Solving a Homework Problem with One Pivot

[Falcon99]

Homework Statement

https://cdn.discordapp.com/attachments/373928512811302912/528638926148337704/question.PNG

part a )50N
I cannot answer part b.

Homework Equations

M=FD

The Attempt at a Solution

Ok so if both pivots were in contact with the beam I would just equate them with the oppposite moments( anticlockwise ,clockwise) e.g 4
However because only 1 pivot is in contact with the beam I can't figure out how to equate it . I tried finding the resultant anticlockwise moment which was 100nm but that would me it would be turning so that's not right. This website http://wiki.math.se/wikis/2009/bridgecoursemechanics/index.php/14._Moments_and_equilibrium has been usefult but only explains it when there is 2 pivots .

 

[Doc Al]

There are two facts that you can use:
(1) The net torque about any point must be zero. (Assuming equilibrium.)
(2) The net force on the plank must be zero.

That should allow you to solve b.

 

[PhanthomJay]

The problem is not worded correctly, it should say that the board is just on the verge of lifting off the right support.
But how did you-get the answer to part a?? Please show your work.

 

[Falcon99]

The problem is not worded correctly, it should say that the board is just on the verge of lifting off the right support.
But how did you-get the answer to part a?? Please show your work.

I did 2Xw=200X0.5
w=50N

 

[Falcon99]

I did 2Xw=200X0.5
w=50N

There are two facts that you can use:
(1) The net torque about any point must be zero. (Assuming equilibrium.)
(2) The net force on the plank must be zero.

That should allow you to solve b.

There are two facts that you can use:
(1) The net torque about any point must be zero. (Assuming equilibrium.)
(2) The net force on the plank must be zero.

That should allow you to solve b.

How do I find the force though , I have equated those but just proves they're are equlibrium like you said, I can't see where I can equate for F(force)

 

[Doc Al]

How about you use fact #2 from my list? Express that mathematically.

 

[Falcon99]

How about you use fact #2 from my list? Express that mathematically.

Ok I've found the anticlockwise and clockwise moments, so net moment is 0 . But still haven't found a way to prove the upward and downward force on the plank is 0.

 

[Doc Al]

But still haven't found a way to prove the upward and downward force on the plank is 0.
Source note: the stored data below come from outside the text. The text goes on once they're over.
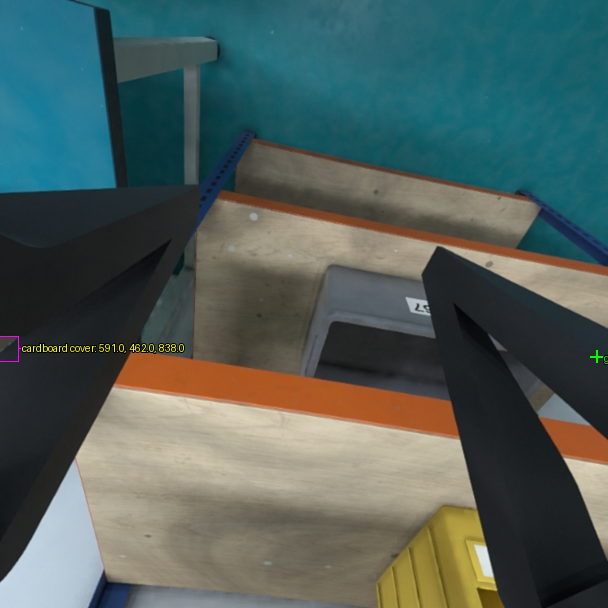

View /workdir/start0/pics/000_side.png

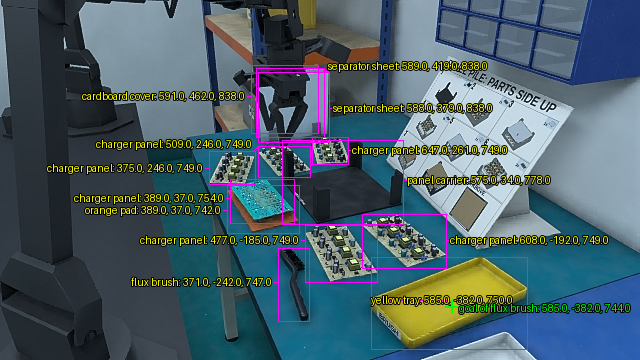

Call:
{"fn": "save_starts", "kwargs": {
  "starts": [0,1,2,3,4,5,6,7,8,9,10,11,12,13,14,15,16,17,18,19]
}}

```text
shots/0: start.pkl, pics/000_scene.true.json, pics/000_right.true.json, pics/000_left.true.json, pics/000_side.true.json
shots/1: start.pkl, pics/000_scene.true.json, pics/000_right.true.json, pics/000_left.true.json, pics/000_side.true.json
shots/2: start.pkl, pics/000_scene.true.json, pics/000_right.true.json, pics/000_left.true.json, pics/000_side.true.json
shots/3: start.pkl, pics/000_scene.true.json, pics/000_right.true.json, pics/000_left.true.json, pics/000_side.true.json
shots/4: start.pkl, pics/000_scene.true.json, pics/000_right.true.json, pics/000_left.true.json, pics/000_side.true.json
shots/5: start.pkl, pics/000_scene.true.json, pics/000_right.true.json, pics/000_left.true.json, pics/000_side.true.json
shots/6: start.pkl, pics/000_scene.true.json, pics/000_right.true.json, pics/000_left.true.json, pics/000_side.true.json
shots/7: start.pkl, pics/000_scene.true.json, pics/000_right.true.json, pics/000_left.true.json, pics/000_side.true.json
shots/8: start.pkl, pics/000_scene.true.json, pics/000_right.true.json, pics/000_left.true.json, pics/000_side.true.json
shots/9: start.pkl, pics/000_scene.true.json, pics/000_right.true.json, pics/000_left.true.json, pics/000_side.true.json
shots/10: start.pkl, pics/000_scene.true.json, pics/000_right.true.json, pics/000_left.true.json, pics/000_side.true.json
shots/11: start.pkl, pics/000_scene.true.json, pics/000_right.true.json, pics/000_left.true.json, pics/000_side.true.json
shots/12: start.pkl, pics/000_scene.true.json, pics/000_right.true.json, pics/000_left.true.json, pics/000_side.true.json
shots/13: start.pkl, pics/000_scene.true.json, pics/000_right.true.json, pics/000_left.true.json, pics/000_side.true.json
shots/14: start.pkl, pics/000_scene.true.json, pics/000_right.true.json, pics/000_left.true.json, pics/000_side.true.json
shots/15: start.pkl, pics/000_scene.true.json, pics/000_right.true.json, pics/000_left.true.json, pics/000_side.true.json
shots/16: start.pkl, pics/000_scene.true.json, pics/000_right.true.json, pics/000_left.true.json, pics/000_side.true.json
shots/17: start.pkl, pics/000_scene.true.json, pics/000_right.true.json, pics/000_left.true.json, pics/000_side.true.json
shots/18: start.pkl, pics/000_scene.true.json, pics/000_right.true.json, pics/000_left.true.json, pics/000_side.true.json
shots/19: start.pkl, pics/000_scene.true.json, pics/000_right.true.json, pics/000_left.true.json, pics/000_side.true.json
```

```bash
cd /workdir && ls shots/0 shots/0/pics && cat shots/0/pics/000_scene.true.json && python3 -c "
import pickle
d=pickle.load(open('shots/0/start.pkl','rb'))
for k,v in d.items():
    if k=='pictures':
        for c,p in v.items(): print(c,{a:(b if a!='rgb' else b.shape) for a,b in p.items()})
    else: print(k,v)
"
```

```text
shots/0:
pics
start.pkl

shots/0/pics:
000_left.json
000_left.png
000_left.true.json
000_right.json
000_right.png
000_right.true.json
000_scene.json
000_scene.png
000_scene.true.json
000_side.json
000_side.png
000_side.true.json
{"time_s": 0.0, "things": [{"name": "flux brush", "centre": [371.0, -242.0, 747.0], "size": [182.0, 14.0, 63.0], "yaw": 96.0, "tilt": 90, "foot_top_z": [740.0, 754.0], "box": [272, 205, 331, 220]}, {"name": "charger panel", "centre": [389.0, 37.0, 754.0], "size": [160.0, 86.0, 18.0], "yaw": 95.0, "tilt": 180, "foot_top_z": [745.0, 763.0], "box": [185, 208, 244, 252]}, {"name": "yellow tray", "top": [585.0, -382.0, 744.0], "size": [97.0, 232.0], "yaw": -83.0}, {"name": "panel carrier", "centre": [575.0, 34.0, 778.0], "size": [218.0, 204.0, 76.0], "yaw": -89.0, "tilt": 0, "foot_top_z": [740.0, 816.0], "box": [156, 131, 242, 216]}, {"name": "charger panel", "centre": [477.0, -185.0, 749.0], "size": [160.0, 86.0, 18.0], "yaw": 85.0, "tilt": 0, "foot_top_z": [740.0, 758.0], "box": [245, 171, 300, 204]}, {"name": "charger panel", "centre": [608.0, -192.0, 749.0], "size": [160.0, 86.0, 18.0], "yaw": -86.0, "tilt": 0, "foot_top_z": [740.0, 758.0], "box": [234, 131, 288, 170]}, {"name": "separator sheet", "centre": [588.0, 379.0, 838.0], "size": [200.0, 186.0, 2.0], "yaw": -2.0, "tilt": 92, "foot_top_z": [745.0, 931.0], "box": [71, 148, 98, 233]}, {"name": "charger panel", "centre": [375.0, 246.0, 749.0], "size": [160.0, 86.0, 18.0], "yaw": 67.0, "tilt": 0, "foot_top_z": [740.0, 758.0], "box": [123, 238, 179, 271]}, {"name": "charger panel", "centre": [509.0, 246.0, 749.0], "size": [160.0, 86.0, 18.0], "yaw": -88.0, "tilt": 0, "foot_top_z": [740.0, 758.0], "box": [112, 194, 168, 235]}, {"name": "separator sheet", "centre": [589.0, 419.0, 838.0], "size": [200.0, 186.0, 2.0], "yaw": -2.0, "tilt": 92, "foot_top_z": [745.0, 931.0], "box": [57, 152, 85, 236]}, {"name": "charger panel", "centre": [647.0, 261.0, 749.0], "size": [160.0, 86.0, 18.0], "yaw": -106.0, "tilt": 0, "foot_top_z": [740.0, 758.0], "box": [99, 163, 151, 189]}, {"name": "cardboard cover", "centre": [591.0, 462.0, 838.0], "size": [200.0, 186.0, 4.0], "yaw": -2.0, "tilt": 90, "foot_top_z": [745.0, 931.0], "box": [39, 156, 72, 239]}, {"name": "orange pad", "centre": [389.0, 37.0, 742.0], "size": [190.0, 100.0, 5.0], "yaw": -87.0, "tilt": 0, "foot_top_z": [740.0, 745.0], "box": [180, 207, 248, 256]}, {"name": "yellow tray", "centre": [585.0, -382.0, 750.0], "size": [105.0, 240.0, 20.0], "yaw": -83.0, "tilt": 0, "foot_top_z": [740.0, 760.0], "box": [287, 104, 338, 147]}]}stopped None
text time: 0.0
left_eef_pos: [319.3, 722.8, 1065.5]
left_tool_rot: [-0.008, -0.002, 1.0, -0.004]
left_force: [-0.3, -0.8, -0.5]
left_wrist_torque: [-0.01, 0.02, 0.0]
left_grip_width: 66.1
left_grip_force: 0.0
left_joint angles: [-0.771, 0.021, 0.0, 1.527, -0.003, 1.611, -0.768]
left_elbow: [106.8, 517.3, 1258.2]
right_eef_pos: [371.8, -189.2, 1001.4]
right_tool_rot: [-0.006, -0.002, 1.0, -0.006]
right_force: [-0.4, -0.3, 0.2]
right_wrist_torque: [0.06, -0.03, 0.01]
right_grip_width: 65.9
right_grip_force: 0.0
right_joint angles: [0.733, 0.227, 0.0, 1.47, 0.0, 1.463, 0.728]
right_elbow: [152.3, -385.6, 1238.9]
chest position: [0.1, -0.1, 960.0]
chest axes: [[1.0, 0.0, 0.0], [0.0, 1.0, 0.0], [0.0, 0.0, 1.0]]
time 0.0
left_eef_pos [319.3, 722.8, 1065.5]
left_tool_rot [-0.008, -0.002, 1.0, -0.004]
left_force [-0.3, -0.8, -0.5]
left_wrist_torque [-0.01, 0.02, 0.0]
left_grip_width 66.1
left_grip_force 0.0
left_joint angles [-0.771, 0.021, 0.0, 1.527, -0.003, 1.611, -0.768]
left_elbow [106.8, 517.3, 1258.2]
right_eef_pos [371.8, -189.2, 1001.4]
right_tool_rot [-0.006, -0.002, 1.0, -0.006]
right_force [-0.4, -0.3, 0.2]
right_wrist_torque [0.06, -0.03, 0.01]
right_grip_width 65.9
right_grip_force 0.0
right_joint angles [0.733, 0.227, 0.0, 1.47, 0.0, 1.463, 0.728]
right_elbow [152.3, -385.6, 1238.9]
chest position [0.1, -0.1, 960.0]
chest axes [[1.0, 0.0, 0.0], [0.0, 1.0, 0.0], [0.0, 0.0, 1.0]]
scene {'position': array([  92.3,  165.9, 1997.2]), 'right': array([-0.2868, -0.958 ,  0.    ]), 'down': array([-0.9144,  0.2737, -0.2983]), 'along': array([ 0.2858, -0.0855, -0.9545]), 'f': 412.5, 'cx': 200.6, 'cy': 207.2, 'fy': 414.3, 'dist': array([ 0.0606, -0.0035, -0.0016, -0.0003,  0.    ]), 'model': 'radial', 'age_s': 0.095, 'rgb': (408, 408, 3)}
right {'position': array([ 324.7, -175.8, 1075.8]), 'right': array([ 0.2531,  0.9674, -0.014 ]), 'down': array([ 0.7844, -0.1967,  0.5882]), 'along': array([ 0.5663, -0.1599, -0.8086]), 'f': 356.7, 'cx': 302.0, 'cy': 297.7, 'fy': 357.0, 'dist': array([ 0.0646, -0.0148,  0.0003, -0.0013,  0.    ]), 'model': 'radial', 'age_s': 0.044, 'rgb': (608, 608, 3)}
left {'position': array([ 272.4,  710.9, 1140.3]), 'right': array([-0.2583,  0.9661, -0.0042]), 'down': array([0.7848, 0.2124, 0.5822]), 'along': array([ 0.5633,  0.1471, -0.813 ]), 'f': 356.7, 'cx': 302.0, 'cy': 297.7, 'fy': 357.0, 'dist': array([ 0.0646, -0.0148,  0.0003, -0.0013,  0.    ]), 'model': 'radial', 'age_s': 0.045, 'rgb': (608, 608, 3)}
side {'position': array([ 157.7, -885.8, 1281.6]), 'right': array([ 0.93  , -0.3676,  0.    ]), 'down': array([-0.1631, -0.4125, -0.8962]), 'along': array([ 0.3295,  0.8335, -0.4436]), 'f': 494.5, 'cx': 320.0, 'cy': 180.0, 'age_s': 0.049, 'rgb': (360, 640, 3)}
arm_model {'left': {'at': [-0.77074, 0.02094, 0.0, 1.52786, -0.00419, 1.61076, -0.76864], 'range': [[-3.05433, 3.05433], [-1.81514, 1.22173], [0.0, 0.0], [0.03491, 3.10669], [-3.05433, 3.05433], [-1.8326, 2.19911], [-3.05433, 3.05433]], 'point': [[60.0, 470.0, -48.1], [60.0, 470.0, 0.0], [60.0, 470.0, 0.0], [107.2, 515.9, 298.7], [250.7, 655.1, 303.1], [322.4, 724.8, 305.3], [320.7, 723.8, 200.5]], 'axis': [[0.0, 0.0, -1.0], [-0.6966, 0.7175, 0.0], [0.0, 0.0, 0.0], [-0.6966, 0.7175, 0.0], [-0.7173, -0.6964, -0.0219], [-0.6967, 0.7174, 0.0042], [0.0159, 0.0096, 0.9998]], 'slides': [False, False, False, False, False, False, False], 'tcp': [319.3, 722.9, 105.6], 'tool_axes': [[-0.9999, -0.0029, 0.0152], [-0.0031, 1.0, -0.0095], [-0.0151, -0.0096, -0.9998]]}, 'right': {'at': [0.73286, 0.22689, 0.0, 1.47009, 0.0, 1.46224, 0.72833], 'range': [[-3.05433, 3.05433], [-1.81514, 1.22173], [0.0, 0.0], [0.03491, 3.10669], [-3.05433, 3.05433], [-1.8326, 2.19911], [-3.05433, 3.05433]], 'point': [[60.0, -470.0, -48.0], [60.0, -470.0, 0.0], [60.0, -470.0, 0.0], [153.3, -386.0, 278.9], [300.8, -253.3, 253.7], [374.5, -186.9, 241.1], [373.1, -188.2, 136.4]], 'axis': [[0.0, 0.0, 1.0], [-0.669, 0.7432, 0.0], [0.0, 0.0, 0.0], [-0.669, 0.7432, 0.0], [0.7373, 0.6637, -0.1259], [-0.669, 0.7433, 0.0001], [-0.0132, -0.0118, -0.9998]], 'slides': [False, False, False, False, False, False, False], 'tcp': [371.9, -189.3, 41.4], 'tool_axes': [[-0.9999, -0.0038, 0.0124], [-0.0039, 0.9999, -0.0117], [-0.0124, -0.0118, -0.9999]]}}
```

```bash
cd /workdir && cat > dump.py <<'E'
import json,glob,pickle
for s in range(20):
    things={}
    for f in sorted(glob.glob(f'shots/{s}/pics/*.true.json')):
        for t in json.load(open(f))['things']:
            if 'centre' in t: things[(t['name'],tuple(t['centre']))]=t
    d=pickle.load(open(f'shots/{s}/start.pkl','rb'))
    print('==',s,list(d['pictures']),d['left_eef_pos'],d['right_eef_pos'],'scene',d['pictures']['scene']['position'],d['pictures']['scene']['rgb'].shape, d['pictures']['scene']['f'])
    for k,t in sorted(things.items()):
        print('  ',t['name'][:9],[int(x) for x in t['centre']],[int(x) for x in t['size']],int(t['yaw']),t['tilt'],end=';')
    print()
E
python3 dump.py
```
That's just a condition for equilibrium, which must be assumed to solve the problem. (As @PhanthomJay points out, the problem could have been worded more clearly.)

 

[Doc Al]

(Hint: Clearly identify the forces acting on the plank. There are three: Two act down, one acts up.)

 

[haruspex]

haven't found a way to prove the upward and downward force on the plank is 0.

You do not need to prove that. As @PhanthomJay pointed out, the question is poorly worded. It should say that the other end only just starts to lift, i.e. the acceleration is negligible. This allows you to treat it as a statics problem, so the forces are necessarily in balance. You just need to express that as an equation.
Note that the torque balance equations you already used assume the system is effectively static. It cannot be solved without that assumption.

By the way, it is not strictly necessary to use the linear force balance. You can solve the problem entirely with torques, provided you use two different axes. Indeed, the linear balance is equivalent to using an axis at infinity.

 

[Falcon99]

You do not need to prove that. As @PhanthomJay pointed out, the question is poorly worded. It should say that the other end only just starts to lift, i.e. the acceleration is negligible. This allows you to treat it as a statics problem, so the forces are necessarily in balance. You just need to express that as an equation.
Note that the torque balance equations you already used assume the system is effectively static. It cannot be solved without that assumption.

By the way, it is not strictly necessary to use the linear force balance. You can solve the problem entirely with torques, provided you use two different axes. Indeed, the linear balance is equivalent to using an axis at infinity.

Yeah all makes sense now , I see what you mean I can just equate like a normal statics question. Thanks a lot for everyones help and time.